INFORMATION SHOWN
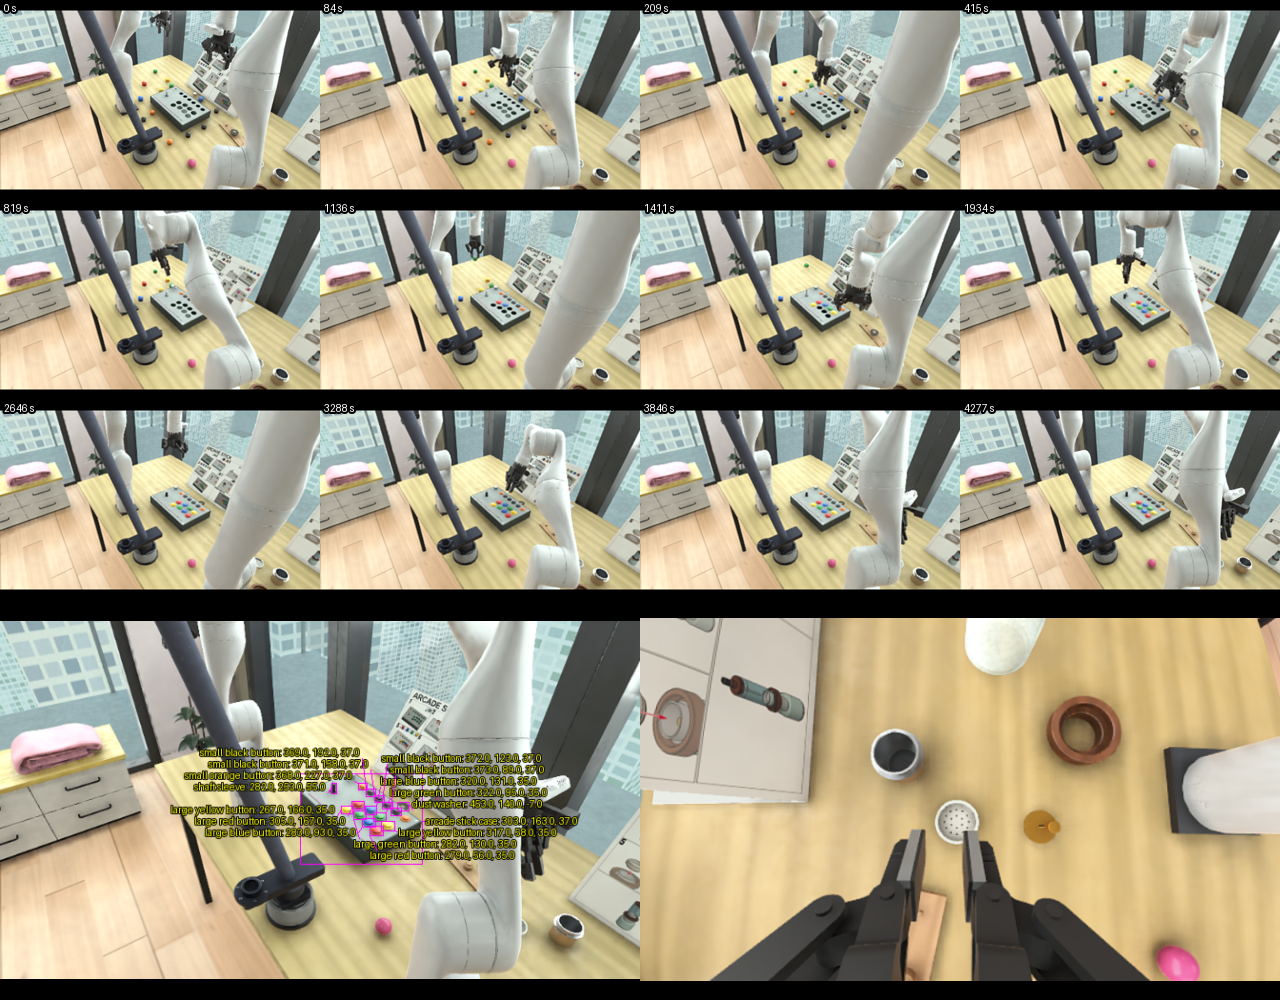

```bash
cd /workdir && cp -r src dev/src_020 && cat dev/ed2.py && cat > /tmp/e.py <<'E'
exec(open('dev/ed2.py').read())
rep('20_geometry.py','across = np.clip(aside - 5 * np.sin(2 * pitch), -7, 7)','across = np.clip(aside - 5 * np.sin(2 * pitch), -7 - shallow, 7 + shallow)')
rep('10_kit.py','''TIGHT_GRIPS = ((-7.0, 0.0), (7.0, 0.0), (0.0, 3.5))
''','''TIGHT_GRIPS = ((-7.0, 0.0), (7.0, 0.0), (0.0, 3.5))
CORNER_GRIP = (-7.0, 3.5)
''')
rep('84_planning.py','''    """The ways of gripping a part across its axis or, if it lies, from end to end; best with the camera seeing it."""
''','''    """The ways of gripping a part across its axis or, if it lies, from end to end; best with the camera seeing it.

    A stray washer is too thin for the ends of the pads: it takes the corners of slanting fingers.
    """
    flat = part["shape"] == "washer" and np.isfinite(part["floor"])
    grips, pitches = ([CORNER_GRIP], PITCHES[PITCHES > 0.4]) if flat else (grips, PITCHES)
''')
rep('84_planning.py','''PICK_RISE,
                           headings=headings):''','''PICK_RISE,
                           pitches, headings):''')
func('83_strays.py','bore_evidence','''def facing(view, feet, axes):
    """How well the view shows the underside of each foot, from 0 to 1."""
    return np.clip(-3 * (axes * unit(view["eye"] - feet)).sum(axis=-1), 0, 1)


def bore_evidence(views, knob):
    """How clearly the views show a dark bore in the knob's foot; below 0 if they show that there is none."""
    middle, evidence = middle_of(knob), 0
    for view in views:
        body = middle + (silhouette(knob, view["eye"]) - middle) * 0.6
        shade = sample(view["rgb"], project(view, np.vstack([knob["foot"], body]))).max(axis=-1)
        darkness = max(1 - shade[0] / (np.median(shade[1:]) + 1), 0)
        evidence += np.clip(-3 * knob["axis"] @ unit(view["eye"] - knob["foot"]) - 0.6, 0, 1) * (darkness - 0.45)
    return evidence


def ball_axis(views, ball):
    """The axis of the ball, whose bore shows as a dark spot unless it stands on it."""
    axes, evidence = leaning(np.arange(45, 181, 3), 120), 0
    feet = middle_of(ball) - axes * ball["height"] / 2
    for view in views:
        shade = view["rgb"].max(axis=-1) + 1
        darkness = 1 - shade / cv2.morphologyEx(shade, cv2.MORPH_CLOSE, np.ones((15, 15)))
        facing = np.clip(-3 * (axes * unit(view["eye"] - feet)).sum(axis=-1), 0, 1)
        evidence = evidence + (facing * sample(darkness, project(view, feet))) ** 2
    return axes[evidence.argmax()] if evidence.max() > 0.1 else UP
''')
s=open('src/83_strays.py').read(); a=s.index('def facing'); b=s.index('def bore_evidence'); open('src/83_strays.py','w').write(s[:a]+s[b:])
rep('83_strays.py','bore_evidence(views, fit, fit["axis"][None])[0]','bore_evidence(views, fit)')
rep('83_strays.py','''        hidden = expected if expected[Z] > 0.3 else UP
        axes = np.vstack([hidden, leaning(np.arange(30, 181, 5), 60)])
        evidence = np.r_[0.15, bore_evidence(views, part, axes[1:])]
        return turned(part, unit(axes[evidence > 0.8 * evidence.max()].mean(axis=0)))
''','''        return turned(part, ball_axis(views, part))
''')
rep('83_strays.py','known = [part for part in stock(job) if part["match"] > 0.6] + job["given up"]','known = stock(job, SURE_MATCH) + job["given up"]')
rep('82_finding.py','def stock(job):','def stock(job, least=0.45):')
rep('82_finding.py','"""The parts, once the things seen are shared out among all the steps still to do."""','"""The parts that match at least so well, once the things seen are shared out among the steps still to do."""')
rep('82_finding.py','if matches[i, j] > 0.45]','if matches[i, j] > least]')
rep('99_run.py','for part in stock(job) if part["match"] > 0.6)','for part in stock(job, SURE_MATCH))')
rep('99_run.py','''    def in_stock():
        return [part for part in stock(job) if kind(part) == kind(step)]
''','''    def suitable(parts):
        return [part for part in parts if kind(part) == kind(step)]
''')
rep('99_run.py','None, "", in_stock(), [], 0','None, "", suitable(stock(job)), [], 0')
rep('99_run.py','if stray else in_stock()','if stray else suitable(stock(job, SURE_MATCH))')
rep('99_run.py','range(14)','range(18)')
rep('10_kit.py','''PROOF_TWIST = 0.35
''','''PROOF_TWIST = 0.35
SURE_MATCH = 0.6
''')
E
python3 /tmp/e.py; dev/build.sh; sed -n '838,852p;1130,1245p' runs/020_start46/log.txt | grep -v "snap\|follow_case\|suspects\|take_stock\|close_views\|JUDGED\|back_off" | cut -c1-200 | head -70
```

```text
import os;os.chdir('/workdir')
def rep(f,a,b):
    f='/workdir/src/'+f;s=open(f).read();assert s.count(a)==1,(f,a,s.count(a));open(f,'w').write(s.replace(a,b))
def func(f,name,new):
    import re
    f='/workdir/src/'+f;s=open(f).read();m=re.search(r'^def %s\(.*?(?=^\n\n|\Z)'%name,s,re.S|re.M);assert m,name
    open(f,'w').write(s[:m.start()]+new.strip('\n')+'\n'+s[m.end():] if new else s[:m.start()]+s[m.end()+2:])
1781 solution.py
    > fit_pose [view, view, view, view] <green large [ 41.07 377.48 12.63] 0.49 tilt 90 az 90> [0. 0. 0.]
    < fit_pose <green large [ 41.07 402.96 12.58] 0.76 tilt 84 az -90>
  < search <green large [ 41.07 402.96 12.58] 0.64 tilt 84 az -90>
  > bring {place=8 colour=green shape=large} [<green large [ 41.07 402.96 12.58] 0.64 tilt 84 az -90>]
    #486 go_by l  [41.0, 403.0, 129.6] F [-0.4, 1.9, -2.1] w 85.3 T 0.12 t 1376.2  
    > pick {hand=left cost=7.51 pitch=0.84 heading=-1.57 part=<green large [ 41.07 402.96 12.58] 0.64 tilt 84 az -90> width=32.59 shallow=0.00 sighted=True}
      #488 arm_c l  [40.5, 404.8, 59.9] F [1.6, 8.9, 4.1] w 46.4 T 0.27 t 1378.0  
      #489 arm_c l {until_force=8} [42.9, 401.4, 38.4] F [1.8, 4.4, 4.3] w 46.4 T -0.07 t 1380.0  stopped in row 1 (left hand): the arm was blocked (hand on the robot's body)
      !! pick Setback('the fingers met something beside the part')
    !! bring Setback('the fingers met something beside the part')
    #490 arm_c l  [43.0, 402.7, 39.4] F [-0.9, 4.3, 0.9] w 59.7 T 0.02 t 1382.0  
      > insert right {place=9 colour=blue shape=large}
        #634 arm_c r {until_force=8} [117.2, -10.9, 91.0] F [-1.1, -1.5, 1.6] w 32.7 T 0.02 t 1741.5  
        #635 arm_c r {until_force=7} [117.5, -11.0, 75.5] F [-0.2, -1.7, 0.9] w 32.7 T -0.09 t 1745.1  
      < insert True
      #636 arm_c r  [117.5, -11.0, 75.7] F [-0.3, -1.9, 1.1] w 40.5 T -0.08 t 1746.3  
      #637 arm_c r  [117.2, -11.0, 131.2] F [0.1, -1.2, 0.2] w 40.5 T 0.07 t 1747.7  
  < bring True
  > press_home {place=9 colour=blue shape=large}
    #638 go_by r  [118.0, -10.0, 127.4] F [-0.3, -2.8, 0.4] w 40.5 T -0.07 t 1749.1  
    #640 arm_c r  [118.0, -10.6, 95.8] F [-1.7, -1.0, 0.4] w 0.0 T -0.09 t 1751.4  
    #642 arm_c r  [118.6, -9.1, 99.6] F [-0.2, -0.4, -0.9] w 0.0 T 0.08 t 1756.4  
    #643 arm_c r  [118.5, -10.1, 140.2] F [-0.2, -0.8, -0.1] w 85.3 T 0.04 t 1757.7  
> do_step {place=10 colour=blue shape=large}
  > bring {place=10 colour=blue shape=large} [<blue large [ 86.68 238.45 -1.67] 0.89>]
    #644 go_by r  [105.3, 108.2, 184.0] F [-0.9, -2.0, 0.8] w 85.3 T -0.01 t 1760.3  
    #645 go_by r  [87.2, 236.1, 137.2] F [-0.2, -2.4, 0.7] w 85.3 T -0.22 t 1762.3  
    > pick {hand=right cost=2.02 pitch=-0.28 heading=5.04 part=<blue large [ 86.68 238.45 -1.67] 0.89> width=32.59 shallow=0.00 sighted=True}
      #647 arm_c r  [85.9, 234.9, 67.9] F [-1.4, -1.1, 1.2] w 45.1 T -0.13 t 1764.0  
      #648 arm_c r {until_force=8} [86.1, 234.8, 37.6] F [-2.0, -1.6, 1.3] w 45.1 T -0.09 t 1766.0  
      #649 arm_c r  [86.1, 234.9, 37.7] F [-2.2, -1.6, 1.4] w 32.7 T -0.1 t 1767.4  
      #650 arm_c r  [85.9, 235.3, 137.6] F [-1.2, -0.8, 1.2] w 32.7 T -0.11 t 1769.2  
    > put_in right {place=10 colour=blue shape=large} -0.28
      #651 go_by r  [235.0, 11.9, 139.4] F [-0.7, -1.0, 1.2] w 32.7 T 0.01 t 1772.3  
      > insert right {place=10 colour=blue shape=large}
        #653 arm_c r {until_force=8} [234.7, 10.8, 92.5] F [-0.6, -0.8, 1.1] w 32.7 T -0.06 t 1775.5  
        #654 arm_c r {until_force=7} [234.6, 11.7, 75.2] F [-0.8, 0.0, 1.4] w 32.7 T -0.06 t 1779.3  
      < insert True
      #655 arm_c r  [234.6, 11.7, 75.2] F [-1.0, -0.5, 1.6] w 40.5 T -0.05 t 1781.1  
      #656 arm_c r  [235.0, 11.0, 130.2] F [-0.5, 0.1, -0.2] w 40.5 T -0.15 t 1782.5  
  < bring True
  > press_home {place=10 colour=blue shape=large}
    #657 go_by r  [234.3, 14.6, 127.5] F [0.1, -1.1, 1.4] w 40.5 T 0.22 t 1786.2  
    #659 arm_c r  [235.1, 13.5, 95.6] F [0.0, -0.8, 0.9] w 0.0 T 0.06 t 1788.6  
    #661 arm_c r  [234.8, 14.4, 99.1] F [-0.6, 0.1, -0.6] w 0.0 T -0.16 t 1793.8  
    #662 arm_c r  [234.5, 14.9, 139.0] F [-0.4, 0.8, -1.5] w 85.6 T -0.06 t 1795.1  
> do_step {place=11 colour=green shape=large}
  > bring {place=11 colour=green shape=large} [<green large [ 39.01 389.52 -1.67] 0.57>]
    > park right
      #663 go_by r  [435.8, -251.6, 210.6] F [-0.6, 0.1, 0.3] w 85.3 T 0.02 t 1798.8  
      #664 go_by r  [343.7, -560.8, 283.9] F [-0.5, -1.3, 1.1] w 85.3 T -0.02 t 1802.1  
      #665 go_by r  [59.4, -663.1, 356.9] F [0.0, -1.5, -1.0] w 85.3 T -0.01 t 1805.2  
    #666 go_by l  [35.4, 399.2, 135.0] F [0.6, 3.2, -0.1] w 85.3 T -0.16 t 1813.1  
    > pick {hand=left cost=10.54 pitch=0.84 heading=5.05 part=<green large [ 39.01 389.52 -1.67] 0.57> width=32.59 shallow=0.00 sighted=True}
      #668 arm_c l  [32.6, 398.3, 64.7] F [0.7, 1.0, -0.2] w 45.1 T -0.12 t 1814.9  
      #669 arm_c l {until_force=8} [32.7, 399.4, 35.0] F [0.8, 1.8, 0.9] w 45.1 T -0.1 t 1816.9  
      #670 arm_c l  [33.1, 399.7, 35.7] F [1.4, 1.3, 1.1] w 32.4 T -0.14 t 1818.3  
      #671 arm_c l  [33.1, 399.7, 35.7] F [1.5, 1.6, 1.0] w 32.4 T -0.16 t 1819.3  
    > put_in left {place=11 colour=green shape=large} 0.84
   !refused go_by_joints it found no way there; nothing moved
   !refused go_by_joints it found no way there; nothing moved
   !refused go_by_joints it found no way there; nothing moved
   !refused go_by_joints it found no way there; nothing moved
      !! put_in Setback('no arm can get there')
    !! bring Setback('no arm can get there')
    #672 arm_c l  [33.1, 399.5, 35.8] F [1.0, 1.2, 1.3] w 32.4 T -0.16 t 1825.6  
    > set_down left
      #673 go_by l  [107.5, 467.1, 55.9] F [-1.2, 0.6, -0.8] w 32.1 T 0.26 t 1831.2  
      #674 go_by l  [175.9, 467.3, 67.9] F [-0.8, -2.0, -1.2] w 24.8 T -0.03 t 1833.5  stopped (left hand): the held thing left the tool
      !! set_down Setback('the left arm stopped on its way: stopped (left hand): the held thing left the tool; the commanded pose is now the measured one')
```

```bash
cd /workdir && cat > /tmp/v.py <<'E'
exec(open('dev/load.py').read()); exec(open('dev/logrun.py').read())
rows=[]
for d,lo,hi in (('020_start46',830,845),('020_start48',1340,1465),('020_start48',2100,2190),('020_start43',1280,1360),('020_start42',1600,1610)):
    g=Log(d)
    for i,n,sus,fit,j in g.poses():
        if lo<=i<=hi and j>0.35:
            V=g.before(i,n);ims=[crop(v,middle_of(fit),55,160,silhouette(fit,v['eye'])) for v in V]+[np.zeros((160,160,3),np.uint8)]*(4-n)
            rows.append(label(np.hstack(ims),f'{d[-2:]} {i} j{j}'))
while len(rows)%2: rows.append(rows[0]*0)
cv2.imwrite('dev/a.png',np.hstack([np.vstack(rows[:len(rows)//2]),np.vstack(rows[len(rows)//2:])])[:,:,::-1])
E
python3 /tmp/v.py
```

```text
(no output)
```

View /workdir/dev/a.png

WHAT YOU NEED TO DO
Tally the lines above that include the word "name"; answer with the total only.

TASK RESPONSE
2